Ces procédés ne sont pas à l’œuvre que dans les rêves, mais dans toutes les formations de l’inconscient (lapsus, symptômes...) et ont pour but essentiel de déjouer toute censure, car elles ne livrent pas de leur sens latent immédiatement (d’où son nom ; latent = ce qui est caché, non apparent).

Une fois encore, d’un point de vue thérapeutique, le patient n’a pas nécessairement à savoir ces choses ; ce qui compte c’est que puisse remonter à la conscience ce qui a été refoulé.

Il est intéressant de constater que d’une certaine manière, Freud, loin de nier qu’il puisse y avoir une connaissance, un savoir du sujet, reconduit en quelque sorte la devise socratique « Connais-toi toi-même ».

Importance du « toi-même » : pour Socrate, cela renvoie aux idées que l’âme possède en elle de toute éternité et qu’elle doit se remémorer ; pour Freud, cela renvoie au travail que l’on ne peut faire que soi-même sur soi (personne ne le fera à ma place ; l’analyste est là pour guider, pas pour livrer des interprétations qui doivent être trouvées par le patient lui-même).

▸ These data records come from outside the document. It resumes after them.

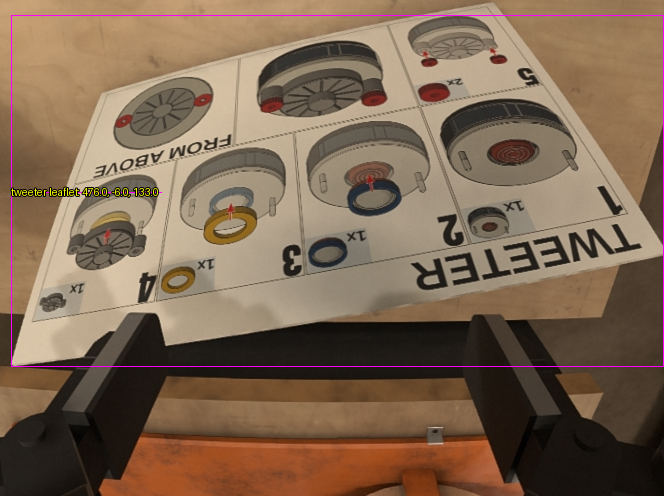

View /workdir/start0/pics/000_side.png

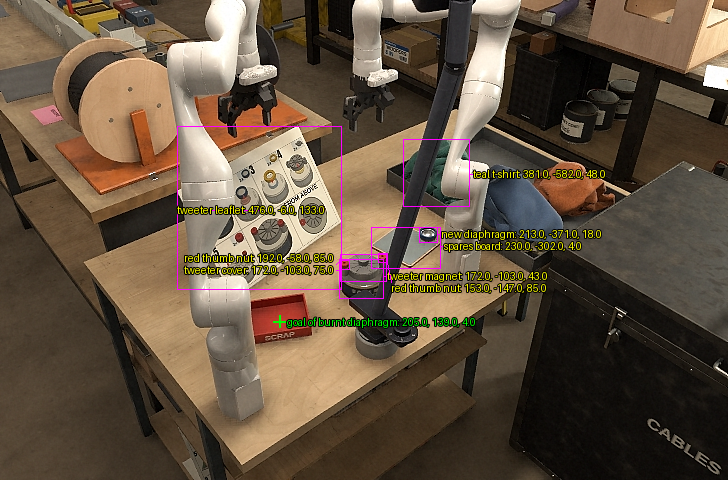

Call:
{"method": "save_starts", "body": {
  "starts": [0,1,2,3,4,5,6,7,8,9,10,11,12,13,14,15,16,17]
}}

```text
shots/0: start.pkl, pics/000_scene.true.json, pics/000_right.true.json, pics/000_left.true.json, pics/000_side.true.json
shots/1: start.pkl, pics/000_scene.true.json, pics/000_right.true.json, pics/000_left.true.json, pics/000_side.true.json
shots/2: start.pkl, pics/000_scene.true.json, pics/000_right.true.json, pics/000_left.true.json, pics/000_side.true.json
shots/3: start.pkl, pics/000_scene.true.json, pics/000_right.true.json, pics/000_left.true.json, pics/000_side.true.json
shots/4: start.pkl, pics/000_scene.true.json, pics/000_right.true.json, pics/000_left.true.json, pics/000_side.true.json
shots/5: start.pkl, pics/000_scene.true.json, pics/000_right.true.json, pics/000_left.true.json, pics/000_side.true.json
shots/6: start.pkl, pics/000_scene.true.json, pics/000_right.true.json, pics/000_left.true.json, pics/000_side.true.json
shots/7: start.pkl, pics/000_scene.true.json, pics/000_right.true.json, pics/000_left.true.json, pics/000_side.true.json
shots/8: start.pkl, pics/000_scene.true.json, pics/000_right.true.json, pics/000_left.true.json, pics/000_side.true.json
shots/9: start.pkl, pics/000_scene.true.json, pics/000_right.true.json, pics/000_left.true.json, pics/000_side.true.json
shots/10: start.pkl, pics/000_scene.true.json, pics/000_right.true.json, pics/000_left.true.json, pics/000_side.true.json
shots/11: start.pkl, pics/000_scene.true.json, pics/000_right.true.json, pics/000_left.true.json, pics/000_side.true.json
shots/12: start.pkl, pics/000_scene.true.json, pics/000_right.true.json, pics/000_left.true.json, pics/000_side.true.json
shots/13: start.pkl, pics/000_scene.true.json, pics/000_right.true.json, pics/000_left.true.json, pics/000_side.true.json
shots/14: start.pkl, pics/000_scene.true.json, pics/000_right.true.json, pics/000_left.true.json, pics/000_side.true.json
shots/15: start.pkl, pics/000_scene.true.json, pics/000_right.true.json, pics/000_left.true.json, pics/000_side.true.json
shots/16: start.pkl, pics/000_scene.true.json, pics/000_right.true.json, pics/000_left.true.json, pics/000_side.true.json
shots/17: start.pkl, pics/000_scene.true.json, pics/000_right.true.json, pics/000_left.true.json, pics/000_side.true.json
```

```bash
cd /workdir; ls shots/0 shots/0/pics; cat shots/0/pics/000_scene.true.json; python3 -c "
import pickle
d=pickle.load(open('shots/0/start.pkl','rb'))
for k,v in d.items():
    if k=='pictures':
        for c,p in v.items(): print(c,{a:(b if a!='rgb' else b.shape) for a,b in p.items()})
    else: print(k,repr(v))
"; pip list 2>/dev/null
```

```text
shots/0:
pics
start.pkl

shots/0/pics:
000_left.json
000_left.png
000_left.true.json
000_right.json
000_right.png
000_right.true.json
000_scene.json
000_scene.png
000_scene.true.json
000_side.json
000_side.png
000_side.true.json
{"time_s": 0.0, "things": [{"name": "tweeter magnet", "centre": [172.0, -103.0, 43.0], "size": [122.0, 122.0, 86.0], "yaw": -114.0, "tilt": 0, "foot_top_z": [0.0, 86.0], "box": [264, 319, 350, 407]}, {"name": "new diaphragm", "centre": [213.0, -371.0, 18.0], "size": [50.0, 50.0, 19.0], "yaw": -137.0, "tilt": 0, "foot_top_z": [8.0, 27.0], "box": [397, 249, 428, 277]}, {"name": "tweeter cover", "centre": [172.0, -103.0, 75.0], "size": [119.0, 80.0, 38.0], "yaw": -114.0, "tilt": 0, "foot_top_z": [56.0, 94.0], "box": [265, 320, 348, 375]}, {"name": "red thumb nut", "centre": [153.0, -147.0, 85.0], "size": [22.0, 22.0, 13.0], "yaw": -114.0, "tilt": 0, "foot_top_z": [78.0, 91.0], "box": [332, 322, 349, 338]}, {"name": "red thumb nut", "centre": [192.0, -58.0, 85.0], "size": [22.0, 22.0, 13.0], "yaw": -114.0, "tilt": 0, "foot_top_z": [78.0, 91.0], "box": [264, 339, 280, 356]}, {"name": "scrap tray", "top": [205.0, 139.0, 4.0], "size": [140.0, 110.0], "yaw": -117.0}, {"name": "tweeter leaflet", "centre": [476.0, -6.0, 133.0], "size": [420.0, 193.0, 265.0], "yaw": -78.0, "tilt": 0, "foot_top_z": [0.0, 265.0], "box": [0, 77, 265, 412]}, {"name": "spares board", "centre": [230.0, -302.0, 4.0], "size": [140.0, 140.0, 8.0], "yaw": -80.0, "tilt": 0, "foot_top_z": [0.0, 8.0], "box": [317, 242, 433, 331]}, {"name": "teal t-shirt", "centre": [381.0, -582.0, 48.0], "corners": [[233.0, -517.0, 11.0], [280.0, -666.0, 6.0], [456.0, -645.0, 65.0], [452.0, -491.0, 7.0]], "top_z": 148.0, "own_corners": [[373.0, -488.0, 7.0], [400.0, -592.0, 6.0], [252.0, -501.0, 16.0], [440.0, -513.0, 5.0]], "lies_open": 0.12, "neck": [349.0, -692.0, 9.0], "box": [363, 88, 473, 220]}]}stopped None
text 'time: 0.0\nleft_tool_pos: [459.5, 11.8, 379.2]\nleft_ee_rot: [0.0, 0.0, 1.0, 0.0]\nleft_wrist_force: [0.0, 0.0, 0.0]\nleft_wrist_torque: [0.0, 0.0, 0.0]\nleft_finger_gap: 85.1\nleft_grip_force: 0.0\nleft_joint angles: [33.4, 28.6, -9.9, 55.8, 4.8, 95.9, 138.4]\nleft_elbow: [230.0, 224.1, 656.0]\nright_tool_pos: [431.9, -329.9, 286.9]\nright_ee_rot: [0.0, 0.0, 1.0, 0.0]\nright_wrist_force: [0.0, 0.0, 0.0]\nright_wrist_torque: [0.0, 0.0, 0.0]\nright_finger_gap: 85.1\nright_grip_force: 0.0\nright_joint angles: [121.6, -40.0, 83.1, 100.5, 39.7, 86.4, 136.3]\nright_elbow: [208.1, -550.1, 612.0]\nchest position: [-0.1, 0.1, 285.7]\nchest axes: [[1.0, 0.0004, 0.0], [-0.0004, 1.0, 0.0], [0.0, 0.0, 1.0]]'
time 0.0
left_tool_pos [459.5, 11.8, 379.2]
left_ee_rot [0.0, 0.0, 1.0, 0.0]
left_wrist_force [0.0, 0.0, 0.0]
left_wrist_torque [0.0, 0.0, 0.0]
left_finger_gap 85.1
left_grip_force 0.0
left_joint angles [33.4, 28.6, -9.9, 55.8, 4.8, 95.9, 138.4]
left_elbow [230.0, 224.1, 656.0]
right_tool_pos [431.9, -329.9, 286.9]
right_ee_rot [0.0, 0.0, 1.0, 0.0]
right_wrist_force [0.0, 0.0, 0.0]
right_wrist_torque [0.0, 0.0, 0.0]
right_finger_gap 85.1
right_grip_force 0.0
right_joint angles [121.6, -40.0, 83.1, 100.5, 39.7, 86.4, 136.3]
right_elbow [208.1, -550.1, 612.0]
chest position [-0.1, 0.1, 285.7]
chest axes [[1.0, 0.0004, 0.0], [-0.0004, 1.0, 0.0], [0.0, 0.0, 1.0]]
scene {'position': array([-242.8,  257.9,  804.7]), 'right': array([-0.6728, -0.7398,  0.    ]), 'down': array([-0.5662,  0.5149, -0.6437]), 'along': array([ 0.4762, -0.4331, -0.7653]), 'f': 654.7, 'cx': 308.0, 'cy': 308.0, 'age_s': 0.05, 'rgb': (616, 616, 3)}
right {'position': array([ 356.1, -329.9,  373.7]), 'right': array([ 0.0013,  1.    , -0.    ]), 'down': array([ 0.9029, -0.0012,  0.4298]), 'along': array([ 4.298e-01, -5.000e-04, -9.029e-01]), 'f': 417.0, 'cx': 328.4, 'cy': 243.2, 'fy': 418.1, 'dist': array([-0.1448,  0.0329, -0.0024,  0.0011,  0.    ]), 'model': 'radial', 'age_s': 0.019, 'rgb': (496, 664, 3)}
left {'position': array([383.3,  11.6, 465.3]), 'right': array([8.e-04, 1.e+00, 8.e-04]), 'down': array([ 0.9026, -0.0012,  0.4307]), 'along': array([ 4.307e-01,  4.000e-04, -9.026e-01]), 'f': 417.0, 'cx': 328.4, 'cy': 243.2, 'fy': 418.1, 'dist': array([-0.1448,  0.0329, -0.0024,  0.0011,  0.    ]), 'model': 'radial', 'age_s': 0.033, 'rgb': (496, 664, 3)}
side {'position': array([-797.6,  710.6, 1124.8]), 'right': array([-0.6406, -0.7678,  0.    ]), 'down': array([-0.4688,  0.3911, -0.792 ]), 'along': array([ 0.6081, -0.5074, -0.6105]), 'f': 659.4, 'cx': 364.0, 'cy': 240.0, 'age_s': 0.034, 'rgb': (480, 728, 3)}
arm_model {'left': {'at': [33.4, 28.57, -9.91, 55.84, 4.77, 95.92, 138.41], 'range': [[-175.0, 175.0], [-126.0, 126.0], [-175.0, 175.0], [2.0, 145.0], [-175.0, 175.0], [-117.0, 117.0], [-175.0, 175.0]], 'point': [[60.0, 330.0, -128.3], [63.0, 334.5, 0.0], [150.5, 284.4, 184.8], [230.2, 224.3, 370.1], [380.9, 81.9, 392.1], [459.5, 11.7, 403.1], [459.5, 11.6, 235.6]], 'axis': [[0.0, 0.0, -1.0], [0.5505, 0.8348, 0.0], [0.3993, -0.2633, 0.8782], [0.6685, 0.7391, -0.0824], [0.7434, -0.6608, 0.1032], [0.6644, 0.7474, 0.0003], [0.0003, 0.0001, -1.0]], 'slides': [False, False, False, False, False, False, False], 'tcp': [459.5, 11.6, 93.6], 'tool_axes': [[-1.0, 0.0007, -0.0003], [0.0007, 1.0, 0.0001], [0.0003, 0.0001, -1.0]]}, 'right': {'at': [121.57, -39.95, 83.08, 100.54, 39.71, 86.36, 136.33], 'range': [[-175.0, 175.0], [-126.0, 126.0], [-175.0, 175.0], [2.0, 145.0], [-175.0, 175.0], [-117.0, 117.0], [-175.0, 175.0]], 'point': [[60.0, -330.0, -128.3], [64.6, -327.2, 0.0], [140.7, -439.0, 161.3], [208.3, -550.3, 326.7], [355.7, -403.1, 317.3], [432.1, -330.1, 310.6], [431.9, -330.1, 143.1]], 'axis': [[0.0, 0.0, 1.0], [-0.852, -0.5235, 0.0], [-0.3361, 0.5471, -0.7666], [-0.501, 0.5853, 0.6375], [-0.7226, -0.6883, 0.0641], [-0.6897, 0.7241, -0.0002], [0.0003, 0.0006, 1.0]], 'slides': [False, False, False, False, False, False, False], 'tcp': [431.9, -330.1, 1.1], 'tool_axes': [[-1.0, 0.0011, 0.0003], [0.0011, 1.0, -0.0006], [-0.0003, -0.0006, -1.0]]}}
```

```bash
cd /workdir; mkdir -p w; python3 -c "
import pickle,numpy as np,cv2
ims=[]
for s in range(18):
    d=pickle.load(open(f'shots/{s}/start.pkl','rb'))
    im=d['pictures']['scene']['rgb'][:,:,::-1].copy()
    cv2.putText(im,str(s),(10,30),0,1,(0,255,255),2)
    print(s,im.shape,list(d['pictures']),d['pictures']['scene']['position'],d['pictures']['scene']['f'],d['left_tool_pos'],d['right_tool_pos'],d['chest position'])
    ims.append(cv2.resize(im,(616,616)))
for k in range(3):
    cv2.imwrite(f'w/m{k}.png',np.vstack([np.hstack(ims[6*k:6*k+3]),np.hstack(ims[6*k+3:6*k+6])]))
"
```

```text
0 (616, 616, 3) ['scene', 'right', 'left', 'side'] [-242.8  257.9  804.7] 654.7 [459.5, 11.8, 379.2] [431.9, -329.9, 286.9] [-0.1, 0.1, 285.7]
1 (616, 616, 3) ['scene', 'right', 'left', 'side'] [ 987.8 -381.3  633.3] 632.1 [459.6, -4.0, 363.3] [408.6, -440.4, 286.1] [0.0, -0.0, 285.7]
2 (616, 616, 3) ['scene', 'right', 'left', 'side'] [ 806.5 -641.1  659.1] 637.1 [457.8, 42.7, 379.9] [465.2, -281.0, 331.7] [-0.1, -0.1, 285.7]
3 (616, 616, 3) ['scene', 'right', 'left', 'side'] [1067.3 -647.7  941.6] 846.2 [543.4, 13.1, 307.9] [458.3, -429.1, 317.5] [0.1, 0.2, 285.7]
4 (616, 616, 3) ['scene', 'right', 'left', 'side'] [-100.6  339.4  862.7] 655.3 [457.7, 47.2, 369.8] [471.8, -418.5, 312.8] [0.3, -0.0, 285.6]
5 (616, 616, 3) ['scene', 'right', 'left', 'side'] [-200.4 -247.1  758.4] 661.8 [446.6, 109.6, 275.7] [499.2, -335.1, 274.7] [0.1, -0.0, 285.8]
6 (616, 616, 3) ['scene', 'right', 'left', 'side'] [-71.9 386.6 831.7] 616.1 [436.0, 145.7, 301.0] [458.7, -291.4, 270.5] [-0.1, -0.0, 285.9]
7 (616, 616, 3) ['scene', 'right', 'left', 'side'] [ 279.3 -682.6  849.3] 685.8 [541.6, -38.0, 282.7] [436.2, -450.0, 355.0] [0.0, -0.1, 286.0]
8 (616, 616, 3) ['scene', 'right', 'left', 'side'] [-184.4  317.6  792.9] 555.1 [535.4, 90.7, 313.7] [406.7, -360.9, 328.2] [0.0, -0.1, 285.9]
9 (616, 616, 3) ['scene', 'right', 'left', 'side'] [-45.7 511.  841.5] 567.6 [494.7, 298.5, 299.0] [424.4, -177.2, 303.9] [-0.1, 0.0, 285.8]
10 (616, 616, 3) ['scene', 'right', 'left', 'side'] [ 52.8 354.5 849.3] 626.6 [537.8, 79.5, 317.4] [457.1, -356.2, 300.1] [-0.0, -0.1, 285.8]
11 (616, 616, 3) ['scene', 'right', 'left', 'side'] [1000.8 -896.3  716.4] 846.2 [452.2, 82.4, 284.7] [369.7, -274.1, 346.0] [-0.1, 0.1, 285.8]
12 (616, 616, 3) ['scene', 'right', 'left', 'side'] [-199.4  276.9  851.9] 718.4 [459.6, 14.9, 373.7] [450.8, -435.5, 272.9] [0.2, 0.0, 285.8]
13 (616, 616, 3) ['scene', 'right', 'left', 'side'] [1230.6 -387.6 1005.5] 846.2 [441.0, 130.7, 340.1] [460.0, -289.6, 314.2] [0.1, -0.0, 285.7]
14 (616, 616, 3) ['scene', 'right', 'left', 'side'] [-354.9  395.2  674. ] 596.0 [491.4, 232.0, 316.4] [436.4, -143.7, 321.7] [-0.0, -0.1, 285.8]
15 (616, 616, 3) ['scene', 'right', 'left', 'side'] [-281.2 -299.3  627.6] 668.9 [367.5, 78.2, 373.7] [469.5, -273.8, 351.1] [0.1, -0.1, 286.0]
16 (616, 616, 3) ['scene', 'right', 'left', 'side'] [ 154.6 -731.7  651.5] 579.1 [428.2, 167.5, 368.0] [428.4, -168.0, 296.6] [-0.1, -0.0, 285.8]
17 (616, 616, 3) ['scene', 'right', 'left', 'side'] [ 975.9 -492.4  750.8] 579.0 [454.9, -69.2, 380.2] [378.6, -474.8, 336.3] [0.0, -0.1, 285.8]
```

En d’autres termes, alors que l’existence d’un inconscient semblait sonner la fin d’une transparence de la conscience, la voici qui reparaît transversalement, et en ayant tout de même changé de signification ; s’il paraît peu possible qu’elle soit complète (il y a tjrs des processus inconscients ; il est dans la nature du psychisme d’être conflictuel, déchiré), elle n’est pas refusée par principe. C’est ce qu’indique le postulat de sens que Freud accorde aux rêves ; sa théorie, loin d’accorder une place à du mystérieux et de l’inexplicable, pose au contraire que tout est compréhensible et peut trouver une signification, pour peu qu’on creuse suffisamment et qu’on ne soit pas dupe des ruses du psychisme.